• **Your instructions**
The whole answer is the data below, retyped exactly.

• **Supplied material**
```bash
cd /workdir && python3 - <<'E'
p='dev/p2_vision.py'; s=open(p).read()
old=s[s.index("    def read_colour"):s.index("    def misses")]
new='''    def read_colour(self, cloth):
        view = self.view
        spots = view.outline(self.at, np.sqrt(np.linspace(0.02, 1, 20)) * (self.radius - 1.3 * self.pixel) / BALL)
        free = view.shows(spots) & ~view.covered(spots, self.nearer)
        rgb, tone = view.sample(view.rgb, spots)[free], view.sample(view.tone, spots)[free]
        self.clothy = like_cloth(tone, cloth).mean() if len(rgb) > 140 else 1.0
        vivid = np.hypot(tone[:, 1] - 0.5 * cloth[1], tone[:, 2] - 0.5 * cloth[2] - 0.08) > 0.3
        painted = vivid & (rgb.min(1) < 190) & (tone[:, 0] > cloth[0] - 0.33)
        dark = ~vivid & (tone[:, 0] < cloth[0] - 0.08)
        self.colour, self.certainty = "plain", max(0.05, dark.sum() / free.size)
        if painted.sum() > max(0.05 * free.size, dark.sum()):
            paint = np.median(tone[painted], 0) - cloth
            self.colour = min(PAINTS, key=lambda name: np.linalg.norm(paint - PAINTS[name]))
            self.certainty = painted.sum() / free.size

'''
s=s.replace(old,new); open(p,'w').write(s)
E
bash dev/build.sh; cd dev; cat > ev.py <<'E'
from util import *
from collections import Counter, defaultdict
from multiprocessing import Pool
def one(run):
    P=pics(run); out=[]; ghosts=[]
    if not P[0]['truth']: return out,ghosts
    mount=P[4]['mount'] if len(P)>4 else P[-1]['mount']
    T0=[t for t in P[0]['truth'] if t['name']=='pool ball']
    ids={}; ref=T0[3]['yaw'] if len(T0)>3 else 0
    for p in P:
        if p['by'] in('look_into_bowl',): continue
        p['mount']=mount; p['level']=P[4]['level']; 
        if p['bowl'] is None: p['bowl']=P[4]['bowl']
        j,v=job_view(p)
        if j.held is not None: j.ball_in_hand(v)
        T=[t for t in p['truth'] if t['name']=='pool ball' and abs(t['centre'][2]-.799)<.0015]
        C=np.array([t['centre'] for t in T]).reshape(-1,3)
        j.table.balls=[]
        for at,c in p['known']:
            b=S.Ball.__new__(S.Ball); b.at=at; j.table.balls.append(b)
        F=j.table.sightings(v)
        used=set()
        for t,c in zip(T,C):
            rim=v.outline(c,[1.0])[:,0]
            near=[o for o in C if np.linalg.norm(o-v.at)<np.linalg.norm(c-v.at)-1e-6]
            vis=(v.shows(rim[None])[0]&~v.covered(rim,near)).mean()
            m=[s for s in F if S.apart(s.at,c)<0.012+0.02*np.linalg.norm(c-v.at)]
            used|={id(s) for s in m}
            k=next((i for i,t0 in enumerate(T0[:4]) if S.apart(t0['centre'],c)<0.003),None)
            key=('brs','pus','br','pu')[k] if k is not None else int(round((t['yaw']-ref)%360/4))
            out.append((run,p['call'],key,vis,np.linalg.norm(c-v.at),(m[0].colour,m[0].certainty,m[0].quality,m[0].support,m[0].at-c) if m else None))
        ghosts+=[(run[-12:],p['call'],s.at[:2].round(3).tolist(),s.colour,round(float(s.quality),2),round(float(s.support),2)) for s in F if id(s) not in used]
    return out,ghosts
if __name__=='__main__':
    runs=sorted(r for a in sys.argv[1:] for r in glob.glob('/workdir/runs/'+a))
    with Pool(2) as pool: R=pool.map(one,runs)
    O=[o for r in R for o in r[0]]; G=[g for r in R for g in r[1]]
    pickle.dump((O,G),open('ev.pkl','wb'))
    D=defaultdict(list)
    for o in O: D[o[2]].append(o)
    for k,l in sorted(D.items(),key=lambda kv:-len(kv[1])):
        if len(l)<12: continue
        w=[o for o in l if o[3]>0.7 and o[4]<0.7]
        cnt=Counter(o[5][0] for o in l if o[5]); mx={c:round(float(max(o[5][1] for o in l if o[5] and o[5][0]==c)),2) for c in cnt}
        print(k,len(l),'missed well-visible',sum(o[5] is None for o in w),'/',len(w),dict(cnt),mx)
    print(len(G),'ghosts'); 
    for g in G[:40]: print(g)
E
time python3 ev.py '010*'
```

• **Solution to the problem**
```bash
cd /workdir && python3 - <<'E'
p='dev/p2_vision.py'; s=open(p).read()
old=s[s.index("    def read_colour"):s.index("    def misses")]
new='''    def read_colour(self, cloth):
        view = self.view
        spots = view.outline(self.at, np.sqrt(np.linspace(0.02, 1, 20)) * (self.radius - 1.3 * self.pixel) / BALL)
        free = view.shows(spots) & ~view.covered(spots, self.nearer)
        rgb, tone = view.sample(view.rgb, spots)[free], view.sample(view.tone, spots)[free]
        self.clothy = like_cloth(tone, cloth).mean() if len(rgb) > 140 else 1.0
        vivid = np.hypot(tone[:, 1] - 0.5 * cloth[1], tone[:, 2] - 0.5 * cloth[2] - 0.08) > 0.3
        painted = vivid & (rgb.min(1) < 190) & (tone[:, 0] > cloth[0] - 0.33)
        dark = ~vivid & (tone[:, 0] < cloth[0] - 0.08)
        self.colour, self.certainty = "plain", max(0.05, dark.sum() / free.size)
        if painted.sum() > max(0.05 * free.size, dark.sum()):
            paint = np.median(tone[painted], 0) - cloth
            self.colour = min(PAINTS, key=lambda name: np.linalg.norm(paint - PAINTS[name]))
            self.certainty = painted.sum() / free.size

'''
s=s.replace(old,new); open(p,'w').write(s)
E
bash dev/build.sh; cd dev; cat > ev.py <<'E'
from util import *
from collections import Counter, defaultdict
from multiprocessing import Pool
def one(run):
    P=pics(run); out=[]; ghosts=[]
    if not P[0]['truth']: return out,ghosts
    mount=P[4]['mount'] if len(P)>4 else P[-1]['mount']
    T0=[t for t in P[0]['truth'] if t['name']=='pool ball']
    ids={}; ref=T0[3]['yaw'] if len(T0)>3 else 0
    for p in P:
        if p['by'] in('look_into_bowl',): continue
        p['mount']=mount; p['level']=P[4]['level']; 
        if p['bowl'] is None: p['bowl']=P[4]['bowl']
        j,v=job_view(p)
        if j.held is not None: j.ball_in_hand(v)
        T=[t for t in p['truth'] if t['name']=='pool ball' and abs(t['centre'][2]-.799)<.0015]
        C=np.array([t['centre'] for t in T]).reshape(-1,3)
        j.table.balls=[]
        for at,c in p['known']:
            b=S.Ball.__new__(S.Ball); b.at=at; j.table.balls.append(b)
        F=j.table.sightings(v)
        used=set()
        for t,c in zip(T,C):
            rim=v.outline(c,[1.0])[:,0]
            near=[o for o in C if np.linalg.norm(o-v.at)<np.linalg.norm(c-v.at)-1e-6]
            vis=(v.shows(rim[None])[0]&~v.covered(rim,near)).mean()
            m=[s for s in F if S.apart(s.at,c)<0.012+0.02*np.linalg.norm(c-v.at)]
            used|={id(s) for s in m}
            k=next((i for i,t0 in enumerate(T0[:4]) if S.apart(t0['centre'],c)<0.003),None)
            key=('brs','pus','br','pu')[k] if k is not None else int(round((t['yaw']-ref)%360/4))
            out.append((run,p['call'],key,vis,np.linalg.norm(c-v.at),(m[0].colour,m[0].certainty,m[0].quality,m[0].support,m[0].at-c) if m else None))
        ghosts+=[(run[-12:],p['call'],s.at[:2].round(3).tolist(),s.colour,round(float(s.quality),2),round(float(s.support),2)) for s in F if id(s) not in used]
    return out,ghosts
if __name__=='__main__':
    runs=sorted(r for a in sys.argv[1:] for r in glob.glob('/workdir/runs/'+a))
    with Pool(2) as pool: R=pool.map(one,runs)
    O=[o for r in R for o in r[0]]; G=[g for r in R for g in r[1]]
    pickle.dump((O,G),open('ev.pkl','wb'))
    D=defaultdict(list)
    for o in O: D[o[2]].append(o)
    for k,l in sorted(D.items(),key=lambda kv:-len(kv[1])):
        if len(l)<12: continue
        w=[o for o in l if o[3]>0.7 and o[4]<0.7]
        cnt=Counter(o[5][0] for o in l if o[5]); mx={c:round(float(max(o[5][1] for o in l if o[5] and o[5][0]==c)),2) for c in cnt}
        print(k,len(l),'missed well-visible',sum(o[5] is None for o in w),'/',len(w),dict(cnt),mx)
    print(len(G),'ghosts'); 
    for g in G[:40]: print(g)
E
time python3 ev.py '010*'
```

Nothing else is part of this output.